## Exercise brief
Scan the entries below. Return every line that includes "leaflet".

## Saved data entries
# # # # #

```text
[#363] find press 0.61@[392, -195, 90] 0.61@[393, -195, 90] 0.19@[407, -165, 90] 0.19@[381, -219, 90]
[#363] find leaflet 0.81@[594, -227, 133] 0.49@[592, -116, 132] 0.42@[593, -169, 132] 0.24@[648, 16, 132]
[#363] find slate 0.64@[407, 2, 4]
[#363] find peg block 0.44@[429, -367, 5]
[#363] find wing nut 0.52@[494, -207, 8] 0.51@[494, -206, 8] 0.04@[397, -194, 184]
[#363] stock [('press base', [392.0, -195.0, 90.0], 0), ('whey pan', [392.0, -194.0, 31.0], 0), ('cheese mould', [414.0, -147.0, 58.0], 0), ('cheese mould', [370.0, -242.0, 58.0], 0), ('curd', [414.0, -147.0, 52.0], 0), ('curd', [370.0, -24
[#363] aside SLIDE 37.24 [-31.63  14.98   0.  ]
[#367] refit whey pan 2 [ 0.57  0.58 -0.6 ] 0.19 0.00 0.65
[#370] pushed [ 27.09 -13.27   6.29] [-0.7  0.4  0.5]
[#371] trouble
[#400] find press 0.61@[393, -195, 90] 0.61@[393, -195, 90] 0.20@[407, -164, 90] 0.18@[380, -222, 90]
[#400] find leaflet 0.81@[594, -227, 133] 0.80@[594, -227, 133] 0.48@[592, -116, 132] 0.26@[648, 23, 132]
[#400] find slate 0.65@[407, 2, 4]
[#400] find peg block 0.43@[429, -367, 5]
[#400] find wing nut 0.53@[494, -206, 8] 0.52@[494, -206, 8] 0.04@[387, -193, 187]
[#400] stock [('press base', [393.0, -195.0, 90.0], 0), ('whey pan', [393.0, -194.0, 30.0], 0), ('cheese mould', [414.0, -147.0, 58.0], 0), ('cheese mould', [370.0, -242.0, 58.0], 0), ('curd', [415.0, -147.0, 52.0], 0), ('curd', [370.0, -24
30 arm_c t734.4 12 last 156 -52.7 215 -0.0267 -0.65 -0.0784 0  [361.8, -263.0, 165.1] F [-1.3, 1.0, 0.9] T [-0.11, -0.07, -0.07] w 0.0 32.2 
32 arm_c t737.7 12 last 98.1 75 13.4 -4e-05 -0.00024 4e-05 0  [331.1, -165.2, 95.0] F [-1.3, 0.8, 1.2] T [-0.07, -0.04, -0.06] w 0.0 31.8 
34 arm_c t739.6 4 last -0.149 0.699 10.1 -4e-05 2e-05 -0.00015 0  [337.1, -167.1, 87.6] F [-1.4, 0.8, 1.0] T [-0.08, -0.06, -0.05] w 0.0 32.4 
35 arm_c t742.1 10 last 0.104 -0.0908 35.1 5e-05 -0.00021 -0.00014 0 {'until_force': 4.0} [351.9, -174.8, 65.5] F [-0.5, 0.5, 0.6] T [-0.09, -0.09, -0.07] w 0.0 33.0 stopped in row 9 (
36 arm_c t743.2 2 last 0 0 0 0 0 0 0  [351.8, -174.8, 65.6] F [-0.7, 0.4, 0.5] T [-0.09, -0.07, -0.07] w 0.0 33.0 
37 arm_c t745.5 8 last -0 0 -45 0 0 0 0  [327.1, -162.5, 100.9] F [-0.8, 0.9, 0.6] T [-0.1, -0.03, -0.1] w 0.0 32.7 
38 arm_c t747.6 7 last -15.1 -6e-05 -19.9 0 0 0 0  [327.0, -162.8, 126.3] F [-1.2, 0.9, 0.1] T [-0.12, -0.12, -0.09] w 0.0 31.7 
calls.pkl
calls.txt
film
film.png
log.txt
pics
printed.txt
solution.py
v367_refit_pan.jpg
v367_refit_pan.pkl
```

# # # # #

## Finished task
[#363] find leaflet 0.81@[594, -227, 133] 0.49@[592, -116, 132] 0.42@[593, -169, 132] 0.24@[648, 16, 132]
[#400] find leaflet 0.81@[594, -227, 133] 0.80@[594, -227, 133] 0.48@[592, -116, 132] 0.26@[648, 23, 132]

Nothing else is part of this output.